A few key differences:

  • The RPG version happens to be moderator driven, this one is not. I'm a community member that saw a community building practice on another stack & thought we might find it helpful.
  • This is an experiment and may require some fine-tuning. Constructive feedback about the check-in is encouraged.

How this specific Q&A is run so that we get good value out of it

One clear premise per answer

  1. I'll post a few things that I want to check in about. Please share your thoughts as well! Make sure and note whether you think the thing is an improvement, a problem, or some mix of the two (one person might see the same change as bad that you see as good, or vice versa)...

  2. Post one kind of thing per answer, so that when people upvote/downvote based on whether they agree or not it's more clearly actionable - if you write an essay about 4 different things, it's not going to be clear what part(s) people agree or disagree with and thus it becomes unactionable. You can of course contribute multiple answers.

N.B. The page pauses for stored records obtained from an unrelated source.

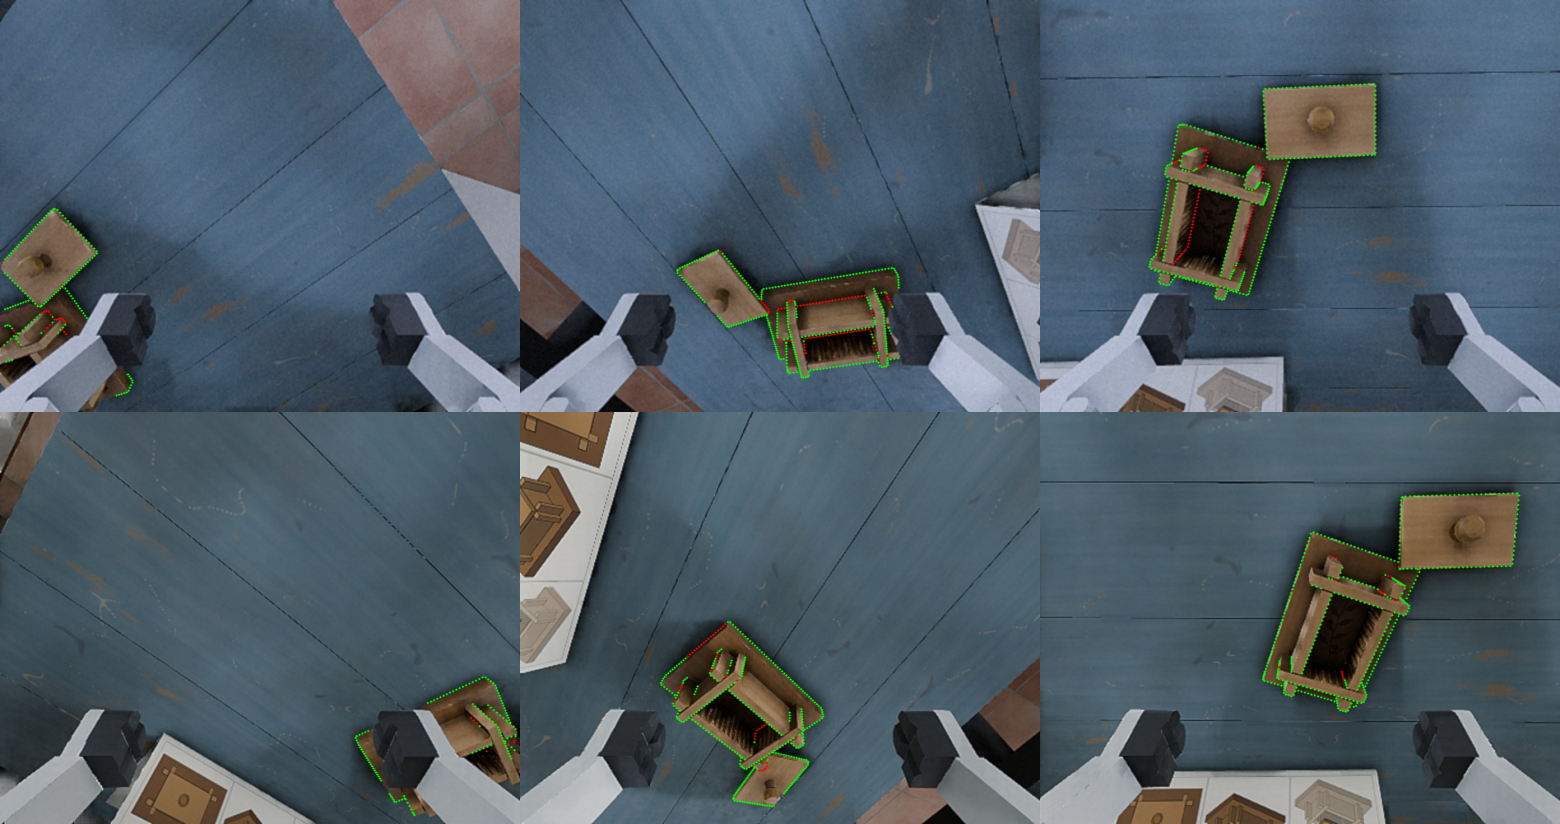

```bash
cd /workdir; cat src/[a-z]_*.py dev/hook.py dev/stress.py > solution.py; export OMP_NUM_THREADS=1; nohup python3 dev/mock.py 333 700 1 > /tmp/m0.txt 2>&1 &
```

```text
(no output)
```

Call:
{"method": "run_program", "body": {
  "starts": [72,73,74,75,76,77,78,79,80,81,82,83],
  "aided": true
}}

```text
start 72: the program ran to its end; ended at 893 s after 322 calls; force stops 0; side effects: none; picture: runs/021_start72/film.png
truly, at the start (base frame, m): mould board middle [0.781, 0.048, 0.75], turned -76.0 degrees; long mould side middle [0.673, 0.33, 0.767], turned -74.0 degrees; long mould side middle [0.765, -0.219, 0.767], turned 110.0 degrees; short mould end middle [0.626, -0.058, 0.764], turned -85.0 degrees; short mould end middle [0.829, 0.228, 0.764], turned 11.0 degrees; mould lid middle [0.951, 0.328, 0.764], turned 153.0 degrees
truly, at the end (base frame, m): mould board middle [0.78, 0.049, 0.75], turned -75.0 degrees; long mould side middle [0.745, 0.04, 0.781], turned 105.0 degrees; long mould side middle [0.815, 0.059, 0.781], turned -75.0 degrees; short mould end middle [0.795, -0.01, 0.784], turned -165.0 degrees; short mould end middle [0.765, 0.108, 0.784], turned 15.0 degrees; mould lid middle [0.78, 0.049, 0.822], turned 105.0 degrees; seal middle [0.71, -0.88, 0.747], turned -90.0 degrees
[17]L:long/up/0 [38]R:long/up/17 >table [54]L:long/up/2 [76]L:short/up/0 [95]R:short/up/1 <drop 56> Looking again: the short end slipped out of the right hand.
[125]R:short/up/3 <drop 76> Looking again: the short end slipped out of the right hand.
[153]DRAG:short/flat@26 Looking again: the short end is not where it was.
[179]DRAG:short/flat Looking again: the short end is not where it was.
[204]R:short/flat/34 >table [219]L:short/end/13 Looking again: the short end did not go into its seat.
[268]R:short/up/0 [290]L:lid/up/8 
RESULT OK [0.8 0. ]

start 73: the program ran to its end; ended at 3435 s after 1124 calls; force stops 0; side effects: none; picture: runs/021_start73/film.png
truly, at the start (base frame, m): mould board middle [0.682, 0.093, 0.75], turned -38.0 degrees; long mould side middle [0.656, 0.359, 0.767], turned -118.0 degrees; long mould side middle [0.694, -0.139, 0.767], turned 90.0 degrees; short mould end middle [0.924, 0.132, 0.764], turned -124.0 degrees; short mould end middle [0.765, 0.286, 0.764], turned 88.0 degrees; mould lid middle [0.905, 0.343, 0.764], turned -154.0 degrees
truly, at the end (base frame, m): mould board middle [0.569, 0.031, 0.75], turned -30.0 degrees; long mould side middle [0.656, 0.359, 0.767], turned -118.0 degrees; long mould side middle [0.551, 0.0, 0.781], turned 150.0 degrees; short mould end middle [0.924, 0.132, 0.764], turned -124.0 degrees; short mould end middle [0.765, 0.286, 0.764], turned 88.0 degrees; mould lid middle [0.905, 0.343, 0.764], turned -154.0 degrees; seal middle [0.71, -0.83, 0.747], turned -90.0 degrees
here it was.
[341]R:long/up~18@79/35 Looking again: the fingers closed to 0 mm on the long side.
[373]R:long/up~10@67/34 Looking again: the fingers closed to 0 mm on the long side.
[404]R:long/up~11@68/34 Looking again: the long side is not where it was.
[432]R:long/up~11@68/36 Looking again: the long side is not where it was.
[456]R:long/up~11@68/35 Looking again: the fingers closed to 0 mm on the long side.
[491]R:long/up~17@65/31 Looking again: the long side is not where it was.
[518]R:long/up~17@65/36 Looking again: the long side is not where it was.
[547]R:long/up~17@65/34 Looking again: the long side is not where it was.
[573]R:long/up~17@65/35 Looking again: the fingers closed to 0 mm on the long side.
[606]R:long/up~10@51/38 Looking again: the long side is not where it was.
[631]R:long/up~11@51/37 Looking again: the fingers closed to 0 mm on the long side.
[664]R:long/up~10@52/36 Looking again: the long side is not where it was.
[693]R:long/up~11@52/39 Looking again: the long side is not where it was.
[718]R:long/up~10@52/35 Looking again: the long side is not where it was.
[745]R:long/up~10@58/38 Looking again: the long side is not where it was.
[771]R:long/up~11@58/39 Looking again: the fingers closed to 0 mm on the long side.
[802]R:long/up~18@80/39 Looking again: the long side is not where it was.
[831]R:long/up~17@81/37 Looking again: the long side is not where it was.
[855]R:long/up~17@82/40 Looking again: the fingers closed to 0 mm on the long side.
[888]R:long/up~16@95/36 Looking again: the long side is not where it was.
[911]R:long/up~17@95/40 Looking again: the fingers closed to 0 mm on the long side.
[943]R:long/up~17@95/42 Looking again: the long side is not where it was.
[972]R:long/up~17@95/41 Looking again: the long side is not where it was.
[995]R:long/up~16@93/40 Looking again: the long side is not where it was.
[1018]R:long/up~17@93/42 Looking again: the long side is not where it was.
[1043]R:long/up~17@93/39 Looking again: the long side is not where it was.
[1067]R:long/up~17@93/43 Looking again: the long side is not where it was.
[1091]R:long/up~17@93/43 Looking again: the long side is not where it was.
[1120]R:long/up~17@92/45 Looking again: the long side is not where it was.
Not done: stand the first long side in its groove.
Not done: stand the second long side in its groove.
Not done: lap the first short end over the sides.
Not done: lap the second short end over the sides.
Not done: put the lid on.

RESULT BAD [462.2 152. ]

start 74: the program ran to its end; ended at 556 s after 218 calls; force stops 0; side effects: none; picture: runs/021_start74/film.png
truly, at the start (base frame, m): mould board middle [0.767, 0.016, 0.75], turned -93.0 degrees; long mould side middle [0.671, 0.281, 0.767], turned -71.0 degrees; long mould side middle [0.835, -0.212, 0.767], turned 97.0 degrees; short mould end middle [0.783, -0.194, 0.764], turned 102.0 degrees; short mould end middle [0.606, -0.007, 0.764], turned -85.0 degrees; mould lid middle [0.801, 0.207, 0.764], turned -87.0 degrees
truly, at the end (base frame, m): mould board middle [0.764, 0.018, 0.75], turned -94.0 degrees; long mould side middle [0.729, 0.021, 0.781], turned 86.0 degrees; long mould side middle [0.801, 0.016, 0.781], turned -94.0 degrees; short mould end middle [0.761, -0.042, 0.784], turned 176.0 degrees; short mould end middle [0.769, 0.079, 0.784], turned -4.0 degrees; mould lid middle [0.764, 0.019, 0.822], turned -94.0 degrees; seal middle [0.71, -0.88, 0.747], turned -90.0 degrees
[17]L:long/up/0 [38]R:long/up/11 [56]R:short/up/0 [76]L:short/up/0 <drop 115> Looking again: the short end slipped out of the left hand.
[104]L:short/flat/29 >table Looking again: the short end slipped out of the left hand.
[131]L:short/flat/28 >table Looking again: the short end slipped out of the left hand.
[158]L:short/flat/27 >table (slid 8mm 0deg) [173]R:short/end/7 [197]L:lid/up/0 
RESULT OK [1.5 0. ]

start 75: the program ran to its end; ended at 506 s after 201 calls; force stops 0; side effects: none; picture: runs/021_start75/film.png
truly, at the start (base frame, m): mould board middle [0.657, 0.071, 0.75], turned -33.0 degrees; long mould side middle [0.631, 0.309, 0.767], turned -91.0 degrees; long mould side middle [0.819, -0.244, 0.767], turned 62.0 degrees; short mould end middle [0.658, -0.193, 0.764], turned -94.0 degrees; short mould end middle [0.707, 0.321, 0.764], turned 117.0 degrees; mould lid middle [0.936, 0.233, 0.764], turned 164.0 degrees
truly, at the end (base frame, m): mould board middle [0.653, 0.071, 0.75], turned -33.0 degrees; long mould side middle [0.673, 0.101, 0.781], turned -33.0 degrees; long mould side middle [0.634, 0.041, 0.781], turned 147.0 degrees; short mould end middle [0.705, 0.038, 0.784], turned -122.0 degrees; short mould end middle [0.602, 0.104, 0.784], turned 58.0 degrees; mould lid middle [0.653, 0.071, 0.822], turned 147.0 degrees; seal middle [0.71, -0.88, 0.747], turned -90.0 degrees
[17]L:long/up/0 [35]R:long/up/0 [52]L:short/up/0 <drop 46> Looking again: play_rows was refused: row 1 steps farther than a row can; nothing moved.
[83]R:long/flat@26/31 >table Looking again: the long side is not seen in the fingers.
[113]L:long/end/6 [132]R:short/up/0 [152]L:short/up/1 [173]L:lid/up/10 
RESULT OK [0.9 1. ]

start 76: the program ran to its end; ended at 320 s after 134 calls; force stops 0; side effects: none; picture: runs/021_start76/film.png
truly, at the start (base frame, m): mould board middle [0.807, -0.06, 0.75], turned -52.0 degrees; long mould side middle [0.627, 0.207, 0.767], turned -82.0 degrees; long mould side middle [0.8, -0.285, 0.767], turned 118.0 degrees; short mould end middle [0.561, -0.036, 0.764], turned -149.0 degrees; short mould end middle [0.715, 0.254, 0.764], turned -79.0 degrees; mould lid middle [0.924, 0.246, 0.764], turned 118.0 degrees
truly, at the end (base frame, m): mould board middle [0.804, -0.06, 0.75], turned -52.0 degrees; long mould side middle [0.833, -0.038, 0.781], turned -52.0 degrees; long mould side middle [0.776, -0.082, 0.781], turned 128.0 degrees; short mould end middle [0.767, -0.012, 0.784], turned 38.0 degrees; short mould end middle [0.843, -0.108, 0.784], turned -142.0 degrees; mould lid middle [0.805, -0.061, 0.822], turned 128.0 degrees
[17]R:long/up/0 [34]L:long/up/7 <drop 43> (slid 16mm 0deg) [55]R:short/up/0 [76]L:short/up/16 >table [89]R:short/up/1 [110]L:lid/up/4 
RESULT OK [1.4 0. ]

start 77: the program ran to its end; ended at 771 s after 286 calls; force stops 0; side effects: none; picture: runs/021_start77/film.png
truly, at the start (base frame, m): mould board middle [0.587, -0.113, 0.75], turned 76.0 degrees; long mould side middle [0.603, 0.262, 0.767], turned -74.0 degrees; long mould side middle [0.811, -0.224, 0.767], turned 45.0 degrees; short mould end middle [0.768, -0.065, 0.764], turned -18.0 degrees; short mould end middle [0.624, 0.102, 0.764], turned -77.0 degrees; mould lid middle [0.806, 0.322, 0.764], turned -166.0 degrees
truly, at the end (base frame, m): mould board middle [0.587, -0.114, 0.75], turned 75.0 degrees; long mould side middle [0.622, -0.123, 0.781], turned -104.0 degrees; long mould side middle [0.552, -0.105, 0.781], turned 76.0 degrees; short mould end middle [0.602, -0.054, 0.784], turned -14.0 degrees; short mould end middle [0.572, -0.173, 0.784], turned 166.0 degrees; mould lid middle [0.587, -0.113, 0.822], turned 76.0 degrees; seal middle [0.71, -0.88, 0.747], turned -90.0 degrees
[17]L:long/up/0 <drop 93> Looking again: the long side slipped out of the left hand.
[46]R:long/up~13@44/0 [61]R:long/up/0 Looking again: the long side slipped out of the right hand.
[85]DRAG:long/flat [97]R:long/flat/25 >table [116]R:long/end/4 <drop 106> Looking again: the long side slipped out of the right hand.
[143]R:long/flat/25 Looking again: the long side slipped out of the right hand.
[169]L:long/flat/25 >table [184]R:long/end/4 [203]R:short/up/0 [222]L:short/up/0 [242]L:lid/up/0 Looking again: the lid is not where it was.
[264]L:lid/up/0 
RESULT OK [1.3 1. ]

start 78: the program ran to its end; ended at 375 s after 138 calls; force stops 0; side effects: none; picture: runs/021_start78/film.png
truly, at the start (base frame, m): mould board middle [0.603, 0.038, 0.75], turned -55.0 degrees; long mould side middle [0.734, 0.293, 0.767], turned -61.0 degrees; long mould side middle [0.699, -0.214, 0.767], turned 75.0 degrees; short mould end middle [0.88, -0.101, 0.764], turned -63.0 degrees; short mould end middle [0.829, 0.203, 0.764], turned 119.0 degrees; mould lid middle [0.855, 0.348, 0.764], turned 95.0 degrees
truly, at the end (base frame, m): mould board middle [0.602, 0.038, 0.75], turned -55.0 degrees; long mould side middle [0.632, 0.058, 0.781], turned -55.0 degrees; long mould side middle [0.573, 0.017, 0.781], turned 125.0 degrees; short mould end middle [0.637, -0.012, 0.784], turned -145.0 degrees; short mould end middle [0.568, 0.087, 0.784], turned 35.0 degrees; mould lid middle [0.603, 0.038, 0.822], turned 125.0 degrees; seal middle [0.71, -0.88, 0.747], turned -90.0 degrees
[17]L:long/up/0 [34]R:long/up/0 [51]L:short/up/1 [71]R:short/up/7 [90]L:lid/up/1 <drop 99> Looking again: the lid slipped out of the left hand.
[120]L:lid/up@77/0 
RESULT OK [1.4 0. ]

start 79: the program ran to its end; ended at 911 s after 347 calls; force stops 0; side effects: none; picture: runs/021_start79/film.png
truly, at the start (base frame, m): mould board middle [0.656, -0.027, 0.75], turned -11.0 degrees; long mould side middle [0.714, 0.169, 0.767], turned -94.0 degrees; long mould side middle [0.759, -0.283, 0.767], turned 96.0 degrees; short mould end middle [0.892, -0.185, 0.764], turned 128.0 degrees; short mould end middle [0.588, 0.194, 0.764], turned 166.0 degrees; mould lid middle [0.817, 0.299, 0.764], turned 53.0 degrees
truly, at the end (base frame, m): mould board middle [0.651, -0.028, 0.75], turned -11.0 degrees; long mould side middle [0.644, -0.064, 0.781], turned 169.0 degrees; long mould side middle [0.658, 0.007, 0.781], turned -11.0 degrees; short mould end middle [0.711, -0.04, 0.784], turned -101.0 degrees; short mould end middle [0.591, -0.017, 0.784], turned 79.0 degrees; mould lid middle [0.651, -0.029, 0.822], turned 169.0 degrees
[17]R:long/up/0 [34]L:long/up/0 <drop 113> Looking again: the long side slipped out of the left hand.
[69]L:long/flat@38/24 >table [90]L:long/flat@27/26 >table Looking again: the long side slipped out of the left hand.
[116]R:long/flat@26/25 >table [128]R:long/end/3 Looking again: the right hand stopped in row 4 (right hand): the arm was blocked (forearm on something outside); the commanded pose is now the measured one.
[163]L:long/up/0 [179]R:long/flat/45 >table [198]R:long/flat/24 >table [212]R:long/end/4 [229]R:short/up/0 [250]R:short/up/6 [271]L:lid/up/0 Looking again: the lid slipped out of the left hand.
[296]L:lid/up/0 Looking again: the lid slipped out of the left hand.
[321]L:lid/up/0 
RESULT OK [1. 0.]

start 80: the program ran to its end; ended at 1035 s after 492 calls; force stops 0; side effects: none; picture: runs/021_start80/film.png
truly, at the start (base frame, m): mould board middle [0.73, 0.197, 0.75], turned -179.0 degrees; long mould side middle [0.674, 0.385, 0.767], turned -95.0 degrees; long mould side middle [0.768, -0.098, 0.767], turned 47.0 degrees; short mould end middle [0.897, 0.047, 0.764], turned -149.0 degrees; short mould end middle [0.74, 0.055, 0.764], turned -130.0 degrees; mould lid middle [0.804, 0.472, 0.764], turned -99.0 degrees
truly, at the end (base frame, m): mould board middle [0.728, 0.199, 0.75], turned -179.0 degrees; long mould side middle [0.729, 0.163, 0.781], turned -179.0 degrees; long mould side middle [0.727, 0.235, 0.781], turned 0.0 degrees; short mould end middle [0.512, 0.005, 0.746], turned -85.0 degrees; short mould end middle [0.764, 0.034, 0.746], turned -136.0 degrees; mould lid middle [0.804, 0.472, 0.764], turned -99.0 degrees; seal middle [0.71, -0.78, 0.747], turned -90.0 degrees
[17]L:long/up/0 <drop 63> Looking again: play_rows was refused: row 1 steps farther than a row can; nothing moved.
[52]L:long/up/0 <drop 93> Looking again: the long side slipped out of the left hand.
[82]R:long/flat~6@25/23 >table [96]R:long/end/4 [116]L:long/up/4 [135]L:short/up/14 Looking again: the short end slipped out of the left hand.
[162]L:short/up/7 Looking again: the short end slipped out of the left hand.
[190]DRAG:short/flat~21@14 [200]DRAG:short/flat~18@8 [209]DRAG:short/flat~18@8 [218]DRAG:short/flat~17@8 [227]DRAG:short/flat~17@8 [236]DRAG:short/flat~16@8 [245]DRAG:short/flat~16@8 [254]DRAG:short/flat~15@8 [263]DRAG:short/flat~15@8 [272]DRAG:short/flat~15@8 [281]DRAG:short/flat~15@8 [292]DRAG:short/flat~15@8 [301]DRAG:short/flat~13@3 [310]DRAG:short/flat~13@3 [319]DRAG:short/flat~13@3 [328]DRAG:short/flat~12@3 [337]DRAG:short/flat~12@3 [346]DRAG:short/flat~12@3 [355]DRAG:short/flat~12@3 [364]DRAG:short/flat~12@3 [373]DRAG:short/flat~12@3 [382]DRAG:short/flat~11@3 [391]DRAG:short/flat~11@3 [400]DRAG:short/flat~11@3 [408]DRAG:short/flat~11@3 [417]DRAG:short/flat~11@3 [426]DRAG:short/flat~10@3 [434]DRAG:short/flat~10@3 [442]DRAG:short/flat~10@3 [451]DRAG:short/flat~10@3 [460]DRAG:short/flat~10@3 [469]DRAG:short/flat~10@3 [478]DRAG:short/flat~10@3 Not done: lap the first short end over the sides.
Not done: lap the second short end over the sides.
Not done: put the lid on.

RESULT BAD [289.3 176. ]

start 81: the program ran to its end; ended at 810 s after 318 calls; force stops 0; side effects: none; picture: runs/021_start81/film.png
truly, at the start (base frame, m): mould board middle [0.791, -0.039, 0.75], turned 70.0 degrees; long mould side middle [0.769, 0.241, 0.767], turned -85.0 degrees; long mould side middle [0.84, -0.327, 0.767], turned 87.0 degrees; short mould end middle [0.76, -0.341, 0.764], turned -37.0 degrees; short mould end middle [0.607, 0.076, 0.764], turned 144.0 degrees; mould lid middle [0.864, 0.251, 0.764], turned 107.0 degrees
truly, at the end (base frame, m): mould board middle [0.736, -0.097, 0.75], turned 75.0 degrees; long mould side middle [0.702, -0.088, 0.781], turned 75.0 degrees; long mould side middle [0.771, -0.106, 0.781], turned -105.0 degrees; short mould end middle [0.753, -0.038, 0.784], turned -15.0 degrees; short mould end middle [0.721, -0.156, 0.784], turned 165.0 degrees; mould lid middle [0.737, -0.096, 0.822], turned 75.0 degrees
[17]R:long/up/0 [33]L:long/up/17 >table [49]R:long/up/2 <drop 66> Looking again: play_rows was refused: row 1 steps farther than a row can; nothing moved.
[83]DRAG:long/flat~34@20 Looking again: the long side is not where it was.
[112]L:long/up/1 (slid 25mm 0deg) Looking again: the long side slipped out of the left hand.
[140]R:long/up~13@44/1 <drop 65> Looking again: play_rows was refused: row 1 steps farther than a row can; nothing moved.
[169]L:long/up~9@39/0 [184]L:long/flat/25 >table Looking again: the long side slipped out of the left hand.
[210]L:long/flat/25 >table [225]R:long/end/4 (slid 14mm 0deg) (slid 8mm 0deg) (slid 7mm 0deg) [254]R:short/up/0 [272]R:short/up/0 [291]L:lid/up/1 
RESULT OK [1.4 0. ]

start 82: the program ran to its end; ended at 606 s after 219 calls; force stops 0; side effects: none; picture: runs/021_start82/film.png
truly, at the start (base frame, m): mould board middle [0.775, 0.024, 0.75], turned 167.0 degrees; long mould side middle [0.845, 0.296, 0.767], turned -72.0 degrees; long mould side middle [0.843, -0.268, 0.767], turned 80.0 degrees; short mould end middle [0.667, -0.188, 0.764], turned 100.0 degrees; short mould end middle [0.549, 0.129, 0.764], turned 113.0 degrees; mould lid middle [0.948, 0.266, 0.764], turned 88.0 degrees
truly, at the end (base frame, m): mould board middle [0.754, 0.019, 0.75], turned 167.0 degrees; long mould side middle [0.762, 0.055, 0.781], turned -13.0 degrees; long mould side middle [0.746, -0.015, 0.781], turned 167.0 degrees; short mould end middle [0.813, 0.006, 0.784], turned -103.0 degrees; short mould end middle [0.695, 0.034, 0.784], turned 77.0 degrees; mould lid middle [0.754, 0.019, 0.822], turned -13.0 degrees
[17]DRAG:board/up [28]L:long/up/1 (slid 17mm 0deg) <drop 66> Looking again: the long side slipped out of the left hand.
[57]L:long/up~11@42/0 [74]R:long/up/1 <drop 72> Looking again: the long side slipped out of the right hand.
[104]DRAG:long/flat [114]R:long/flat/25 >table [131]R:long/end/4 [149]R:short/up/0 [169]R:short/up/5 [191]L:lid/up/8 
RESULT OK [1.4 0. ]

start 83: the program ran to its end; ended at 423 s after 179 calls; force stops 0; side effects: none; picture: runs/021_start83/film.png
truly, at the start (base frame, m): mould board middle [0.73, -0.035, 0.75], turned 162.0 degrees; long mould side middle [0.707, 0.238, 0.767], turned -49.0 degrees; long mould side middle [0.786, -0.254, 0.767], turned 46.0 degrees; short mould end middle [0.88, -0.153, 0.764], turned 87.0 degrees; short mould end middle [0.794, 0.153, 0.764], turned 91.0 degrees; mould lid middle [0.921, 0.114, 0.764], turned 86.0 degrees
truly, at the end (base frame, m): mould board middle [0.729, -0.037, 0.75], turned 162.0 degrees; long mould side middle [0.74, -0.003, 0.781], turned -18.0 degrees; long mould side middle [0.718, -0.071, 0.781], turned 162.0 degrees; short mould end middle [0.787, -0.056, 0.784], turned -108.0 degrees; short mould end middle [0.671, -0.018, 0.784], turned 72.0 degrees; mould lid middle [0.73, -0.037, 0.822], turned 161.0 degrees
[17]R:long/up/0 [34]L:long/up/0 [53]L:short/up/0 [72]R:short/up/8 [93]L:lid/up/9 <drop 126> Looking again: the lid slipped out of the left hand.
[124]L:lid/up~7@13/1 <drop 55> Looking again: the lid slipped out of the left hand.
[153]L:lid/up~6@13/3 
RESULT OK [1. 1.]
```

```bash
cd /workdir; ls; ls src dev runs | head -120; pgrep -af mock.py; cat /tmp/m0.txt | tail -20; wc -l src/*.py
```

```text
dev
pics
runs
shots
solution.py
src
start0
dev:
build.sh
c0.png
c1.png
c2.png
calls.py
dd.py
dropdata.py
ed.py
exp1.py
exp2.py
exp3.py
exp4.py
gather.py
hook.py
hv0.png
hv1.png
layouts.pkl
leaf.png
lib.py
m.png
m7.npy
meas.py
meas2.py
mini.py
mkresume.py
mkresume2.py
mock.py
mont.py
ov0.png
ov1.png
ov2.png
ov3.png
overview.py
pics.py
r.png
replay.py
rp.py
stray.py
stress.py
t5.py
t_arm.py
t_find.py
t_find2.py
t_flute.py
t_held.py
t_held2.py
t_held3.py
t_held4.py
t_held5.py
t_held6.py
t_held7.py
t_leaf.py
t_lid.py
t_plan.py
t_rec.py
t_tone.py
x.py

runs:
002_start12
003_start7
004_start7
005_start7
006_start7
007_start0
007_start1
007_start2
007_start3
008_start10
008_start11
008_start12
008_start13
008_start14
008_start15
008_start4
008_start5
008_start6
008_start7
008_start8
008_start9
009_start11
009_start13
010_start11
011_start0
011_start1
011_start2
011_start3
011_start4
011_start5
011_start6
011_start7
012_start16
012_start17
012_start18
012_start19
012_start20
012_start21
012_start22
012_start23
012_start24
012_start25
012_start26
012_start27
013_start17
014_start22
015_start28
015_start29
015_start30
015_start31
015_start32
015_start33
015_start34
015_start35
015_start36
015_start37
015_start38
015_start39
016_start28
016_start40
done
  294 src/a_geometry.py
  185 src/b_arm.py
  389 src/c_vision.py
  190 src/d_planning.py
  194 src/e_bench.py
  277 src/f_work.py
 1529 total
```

  3. Upvote or downvote the answers based on your agreement with whether you see that thing happening and concur with the answer's premise that it's good or it's a problem. (In other words, if someone says "We get too many new users and I hate them," you would upvote if you agree, and downvote if either you don't think we get too many new users or if you don't hate them.)

No long comment threads

  1. If you disagree with an answer, post your own answer, don't argue in comments. If you post more than one comment on an answer, you should consider if that is useful at all. We're interested in overall community sentiment as shown by votes, not so much that one person is so irritated they post 10 comments.

  2. This isn't the place to workshop solutions - if a problem gets a lot of votes, we should open a new meta question to do justice to that issue. Solutions hidden in a comment thread on one of these questions are unable to be clearly vetted and voted on so they will tend to go undone.

As usual, Code of Conduct applies - Be Nice.

You may strongly disagree with other users or with the mods or whoever, but find ways to express what you like or don't like without being hostile or insulting to others. Focus on actions rather than characterizing people.

With that, let the experiment commence - feel free to contribute!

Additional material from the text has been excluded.